Exactly. What I was missing back then was an openness to contemplating just what kind of God we might be talking about. I pictured that Christians believed in a man with a flowing white beard who lived off in the clouds somewhere. Sort of like my uncle Ralph, but with magic powers. With this limited, facile view, it’s no wonder I couldn’t get past the vastness of the universe. Uncle Ralph wouldn’t waste his time creating a bunch of planets no one was ever going to use, so, presumably, neither would this supposed God.

What I see now is a universe that gives us an ever-present reminder of who and what God really is. The vastness of the universe is unfathomable; to try to contemplate every detail of every object in existence is an exercise in futility. The human mind has nowhere near that kind of capability, and that understanding should inspire us to humility about our own intellectual powers. And so it is when we contemplate God.

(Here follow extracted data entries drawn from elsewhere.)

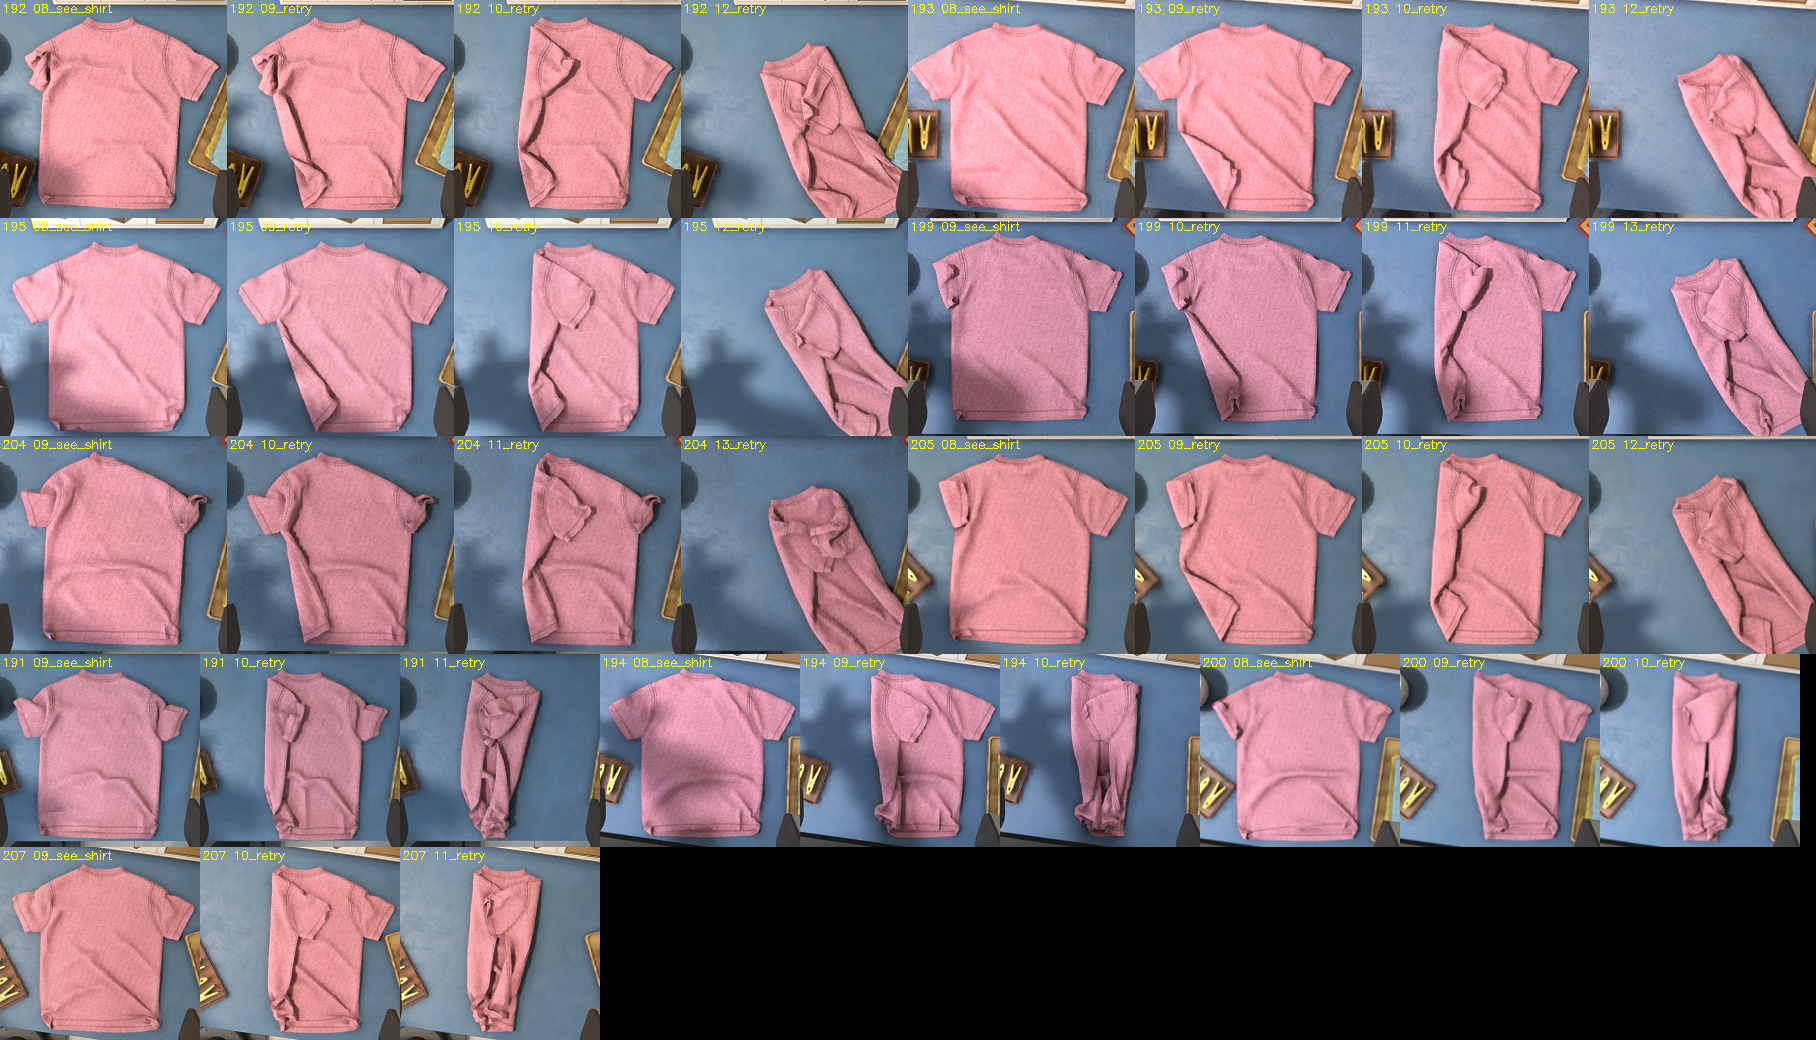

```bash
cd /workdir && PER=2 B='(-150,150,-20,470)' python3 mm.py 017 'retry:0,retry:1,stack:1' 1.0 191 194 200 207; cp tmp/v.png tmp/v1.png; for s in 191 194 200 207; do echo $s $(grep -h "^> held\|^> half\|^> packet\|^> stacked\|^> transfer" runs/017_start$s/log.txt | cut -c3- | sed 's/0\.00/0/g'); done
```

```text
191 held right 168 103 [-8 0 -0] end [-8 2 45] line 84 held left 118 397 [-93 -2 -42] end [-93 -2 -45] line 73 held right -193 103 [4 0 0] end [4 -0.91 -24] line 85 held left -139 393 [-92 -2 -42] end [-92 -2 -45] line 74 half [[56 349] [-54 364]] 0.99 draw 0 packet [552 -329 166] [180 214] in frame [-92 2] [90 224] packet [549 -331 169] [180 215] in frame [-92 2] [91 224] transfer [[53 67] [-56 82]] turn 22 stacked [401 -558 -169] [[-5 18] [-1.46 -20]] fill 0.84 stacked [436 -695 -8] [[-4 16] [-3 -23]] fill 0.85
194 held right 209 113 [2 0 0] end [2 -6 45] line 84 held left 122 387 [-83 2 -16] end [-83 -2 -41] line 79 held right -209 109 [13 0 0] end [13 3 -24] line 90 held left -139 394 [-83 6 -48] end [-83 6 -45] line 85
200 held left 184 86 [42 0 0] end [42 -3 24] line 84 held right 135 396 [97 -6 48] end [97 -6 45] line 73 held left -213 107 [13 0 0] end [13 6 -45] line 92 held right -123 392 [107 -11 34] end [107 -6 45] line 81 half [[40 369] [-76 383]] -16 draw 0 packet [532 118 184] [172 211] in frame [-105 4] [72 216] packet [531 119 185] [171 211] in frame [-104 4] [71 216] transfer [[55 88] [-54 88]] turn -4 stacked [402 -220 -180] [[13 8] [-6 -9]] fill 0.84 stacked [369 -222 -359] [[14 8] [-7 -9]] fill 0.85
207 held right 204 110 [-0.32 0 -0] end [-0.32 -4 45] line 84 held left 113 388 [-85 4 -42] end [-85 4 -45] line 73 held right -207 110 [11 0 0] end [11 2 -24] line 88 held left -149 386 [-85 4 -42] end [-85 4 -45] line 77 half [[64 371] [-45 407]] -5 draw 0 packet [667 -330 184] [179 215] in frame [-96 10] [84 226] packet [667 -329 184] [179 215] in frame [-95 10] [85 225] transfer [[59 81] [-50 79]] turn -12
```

It’s a perfect plan, really: the smarter we get, the more we can know about the universe around us. Yet the more we study and measure and chart the heavens, the more we realize how incredibly tiny we are, how very much there is that we will never, ever know. We get a glimpse of the reality that the sum total of human learning cannot ever scratch the surface of what there is to know. We see that we are surrounded by an unfathomably wonderful creation; which points to an unfathomably wonderful Creator.
 

“As the heavens are higher than the earth, so are my ways higher than your ways, and my thoughts than your thoughts” (Isaiah 55:9).